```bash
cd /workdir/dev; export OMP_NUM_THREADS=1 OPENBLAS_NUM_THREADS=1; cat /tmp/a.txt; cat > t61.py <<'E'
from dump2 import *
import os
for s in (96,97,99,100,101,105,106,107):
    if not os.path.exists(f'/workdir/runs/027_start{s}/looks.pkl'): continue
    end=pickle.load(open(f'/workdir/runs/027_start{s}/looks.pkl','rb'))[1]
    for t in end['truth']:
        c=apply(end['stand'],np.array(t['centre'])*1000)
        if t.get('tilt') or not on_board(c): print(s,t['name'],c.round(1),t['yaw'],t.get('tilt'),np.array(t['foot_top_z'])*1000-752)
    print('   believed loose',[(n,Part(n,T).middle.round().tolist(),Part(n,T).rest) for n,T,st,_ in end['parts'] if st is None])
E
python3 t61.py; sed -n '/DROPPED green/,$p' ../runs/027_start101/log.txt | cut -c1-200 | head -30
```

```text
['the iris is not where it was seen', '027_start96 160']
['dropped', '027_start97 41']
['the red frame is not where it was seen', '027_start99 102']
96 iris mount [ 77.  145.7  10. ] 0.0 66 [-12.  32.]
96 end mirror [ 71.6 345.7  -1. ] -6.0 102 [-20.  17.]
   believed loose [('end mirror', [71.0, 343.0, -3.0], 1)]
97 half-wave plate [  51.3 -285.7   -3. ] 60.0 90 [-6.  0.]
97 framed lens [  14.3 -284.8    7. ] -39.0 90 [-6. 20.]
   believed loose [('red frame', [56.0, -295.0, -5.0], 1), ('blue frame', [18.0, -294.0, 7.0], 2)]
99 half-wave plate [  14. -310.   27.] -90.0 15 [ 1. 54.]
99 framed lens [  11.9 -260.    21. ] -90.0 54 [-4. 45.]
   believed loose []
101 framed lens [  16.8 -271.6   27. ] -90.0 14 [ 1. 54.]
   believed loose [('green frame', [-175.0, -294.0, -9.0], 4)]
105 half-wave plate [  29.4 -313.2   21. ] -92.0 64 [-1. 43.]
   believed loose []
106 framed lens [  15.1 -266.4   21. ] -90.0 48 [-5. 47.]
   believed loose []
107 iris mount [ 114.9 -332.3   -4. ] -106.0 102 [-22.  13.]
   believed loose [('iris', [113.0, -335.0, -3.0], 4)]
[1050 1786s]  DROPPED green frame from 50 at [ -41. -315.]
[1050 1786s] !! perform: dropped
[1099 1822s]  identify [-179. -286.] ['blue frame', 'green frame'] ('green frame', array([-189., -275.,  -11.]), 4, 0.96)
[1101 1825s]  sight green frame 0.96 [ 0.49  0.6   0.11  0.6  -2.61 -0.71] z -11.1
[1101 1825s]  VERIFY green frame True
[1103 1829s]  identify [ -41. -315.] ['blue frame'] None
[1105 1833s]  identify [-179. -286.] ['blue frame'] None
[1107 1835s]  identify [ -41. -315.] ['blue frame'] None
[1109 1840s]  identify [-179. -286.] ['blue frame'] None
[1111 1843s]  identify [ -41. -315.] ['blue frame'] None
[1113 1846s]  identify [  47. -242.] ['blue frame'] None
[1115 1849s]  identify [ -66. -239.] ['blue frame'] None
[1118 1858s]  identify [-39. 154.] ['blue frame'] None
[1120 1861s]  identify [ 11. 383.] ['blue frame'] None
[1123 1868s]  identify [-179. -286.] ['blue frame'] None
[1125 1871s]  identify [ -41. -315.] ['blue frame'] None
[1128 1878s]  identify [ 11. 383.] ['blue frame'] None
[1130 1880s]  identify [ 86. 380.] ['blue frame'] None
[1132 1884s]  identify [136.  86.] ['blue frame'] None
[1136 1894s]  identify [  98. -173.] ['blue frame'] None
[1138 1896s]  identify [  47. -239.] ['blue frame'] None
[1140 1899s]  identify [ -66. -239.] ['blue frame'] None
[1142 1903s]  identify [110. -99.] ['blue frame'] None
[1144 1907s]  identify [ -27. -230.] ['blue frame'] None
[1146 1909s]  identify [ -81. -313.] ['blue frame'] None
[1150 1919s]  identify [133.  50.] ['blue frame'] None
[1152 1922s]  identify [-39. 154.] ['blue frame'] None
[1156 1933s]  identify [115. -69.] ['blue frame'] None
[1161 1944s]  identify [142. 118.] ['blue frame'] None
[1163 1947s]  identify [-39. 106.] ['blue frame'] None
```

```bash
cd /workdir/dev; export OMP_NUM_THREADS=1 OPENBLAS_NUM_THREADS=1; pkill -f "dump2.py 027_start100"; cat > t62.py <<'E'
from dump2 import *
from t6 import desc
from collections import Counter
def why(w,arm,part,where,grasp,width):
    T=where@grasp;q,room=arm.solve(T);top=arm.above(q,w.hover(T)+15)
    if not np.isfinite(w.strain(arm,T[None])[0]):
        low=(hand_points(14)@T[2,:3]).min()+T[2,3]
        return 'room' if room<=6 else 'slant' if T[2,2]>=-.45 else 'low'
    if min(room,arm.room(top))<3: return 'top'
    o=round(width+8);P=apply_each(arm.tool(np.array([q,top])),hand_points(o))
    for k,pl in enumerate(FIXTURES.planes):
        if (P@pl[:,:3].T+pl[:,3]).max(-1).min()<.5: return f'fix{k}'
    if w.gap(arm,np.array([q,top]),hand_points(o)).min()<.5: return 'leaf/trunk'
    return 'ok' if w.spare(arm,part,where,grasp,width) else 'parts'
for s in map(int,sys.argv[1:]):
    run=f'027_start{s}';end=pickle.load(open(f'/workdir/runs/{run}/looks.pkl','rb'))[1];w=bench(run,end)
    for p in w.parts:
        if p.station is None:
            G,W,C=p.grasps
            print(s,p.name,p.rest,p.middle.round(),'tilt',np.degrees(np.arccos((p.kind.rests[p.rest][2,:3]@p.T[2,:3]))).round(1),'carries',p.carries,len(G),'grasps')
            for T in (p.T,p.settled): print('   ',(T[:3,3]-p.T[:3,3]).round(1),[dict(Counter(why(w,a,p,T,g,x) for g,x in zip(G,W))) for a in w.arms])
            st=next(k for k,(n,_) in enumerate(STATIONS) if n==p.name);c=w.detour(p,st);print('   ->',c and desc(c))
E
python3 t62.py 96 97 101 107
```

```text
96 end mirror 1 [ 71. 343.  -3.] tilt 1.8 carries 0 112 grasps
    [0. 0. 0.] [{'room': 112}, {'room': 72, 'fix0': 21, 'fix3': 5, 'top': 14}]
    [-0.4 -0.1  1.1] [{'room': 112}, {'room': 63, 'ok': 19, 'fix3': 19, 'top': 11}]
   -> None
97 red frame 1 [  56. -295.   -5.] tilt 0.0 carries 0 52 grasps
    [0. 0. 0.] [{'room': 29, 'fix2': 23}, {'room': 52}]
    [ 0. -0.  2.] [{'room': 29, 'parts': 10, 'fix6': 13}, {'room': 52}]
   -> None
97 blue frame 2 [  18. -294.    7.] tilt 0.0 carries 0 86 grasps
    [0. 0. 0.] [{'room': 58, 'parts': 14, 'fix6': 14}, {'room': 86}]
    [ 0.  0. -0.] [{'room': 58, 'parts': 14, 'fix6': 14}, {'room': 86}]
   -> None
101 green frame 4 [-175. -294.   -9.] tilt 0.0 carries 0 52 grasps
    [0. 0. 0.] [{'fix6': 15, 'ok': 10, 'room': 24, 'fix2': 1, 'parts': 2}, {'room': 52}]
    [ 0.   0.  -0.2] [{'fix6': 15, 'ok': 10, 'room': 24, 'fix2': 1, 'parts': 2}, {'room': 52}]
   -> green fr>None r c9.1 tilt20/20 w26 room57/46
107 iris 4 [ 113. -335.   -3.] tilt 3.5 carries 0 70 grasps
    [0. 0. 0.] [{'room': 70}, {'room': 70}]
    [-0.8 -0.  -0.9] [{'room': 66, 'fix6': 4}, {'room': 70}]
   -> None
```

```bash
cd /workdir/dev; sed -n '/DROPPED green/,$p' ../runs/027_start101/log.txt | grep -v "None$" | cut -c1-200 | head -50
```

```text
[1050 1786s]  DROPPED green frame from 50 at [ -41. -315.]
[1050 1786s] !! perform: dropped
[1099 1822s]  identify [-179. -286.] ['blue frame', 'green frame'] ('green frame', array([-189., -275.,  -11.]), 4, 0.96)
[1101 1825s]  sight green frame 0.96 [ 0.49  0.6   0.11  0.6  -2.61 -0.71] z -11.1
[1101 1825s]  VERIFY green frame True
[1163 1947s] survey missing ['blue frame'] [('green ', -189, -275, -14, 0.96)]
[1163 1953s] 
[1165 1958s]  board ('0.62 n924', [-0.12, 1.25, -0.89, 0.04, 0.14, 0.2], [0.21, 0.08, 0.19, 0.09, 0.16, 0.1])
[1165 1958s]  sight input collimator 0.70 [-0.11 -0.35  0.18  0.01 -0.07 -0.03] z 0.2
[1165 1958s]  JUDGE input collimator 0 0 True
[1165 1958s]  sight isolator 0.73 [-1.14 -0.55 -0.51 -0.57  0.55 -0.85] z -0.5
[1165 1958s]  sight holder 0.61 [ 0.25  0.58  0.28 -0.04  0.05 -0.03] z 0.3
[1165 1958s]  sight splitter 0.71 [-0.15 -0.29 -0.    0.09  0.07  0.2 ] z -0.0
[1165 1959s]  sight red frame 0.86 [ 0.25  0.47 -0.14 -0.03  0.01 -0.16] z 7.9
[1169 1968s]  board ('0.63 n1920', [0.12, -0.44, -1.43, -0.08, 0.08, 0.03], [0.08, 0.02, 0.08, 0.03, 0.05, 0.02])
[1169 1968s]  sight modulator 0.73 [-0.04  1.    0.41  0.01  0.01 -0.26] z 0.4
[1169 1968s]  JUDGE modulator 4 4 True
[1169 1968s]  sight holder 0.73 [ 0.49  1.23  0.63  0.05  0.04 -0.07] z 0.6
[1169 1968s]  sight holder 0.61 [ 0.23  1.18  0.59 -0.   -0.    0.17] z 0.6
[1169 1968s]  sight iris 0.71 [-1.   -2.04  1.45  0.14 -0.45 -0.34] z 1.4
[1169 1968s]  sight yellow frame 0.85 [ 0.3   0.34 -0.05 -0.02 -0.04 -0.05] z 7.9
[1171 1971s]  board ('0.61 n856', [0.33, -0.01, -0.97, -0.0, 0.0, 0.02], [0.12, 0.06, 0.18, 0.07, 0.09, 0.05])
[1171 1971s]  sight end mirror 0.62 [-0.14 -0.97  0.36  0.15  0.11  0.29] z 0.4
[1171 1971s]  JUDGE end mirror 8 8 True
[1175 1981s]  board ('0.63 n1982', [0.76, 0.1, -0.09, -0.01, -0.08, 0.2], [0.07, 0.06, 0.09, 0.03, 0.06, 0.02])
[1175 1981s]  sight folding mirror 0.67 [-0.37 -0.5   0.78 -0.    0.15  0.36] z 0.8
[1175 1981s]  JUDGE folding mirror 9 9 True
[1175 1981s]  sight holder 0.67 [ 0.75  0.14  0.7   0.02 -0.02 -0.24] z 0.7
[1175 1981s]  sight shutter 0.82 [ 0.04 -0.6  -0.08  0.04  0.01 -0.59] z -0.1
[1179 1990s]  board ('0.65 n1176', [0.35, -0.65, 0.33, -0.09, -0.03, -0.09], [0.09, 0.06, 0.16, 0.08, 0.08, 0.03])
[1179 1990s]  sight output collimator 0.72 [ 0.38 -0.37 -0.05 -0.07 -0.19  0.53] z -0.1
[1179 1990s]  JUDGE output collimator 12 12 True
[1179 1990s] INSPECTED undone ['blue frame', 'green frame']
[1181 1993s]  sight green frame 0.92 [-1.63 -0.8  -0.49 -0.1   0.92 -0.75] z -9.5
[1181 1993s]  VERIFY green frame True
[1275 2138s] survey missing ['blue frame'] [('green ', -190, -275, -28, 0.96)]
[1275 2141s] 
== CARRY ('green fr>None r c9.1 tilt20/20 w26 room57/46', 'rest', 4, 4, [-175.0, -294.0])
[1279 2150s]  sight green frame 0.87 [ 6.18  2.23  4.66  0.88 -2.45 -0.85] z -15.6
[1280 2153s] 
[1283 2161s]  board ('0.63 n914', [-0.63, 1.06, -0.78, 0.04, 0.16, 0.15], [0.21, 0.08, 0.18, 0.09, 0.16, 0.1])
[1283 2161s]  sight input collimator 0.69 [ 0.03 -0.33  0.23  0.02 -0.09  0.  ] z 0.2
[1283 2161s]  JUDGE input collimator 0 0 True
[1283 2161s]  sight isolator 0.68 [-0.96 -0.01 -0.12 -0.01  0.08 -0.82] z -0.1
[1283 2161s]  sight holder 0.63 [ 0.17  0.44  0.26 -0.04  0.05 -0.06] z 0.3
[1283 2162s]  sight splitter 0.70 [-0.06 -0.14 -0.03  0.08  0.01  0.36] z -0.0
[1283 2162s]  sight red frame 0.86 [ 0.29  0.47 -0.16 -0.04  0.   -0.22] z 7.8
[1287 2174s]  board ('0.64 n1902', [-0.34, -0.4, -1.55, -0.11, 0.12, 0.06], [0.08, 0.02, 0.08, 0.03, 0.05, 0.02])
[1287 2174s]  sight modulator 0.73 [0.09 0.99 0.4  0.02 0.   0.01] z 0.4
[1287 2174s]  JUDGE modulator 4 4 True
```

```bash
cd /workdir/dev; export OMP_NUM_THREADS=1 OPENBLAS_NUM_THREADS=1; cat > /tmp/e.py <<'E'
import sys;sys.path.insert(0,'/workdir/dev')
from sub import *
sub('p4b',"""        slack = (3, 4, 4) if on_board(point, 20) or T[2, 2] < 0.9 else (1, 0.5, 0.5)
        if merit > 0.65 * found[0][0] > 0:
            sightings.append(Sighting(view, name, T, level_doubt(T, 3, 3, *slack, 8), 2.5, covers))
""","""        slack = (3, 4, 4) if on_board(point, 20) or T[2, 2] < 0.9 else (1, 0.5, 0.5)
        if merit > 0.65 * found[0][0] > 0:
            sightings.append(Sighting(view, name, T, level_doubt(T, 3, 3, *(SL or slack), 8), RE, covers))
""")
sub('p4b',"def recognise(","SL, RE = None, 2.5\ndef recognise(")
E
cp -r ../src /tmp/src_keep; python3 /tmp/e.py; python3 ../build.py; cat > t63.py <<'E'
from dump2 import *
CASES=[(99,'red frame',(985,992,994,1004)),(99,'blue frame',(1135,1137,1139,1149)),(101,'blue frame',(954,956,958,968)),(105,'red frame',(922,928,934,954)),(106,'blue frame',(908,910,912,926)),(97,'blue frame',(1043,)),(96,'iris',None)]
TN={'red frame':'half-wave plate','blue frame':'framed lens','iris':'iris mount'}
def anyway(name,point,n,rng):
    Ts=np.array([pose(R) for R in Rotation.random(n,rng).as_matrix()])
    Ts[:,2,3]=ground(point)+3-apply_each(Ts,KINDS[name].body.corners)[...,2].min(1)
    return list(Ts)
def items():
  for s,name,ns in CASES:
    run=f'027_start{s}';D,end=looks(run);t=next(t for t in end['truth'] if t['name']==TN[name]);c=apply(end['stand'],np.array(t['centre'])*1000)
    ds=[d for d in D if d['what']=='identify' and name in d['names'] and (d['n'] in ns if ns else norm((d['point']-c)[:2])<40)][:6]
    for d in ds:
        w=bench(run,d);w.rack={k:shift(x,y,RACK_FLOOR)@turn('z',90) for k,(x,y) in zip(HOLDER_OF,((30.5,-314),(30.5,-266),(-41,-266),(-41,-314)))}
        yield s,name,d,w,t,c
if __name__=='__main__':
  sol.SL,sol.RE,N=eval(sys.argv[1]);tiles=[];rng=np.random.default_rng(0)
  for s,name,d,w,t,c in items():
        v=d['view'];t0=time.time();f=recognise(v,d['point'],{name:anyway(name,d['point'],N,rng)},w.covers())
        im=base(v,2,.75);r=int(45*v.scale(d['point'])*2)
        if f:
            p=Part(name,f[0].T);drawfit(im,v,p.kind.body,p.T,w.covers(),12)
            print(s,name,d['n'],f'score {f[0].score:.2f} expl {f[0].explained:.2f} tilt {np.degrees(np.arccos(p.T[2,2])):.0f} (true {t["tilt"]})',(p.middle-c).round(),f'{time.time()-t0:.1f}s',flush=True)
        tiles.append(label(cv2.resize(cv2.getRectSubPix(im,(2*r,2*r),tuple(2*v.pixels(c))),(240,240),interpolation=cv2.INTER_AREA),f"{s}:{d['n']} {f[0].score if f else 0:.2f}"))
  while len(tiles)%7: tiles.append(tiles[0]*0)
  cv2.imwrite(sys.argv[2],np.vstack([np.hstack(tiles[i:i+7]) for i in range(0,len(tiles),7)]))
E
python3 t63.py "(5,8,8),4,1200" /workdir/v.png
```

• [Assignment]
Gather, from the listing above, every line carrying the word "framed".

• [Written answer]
97 framed lens [  14.3 -284.8    7. ] -39.0 90 [-6. 20.]
99 framed lens [  11.9 -260.    21. ] -90.0 54 [-4. 45.]
101 framed lens [  16.8 -271.6   27. ] -90.0 14 [ 1. 54.]
106 framed lens [  15.1 -266.4   21. ] -90.0 48 [-5. 47.]
TN={'red frame':'half-wave plate','blue frame':'framed lens','iris':'iris mount'}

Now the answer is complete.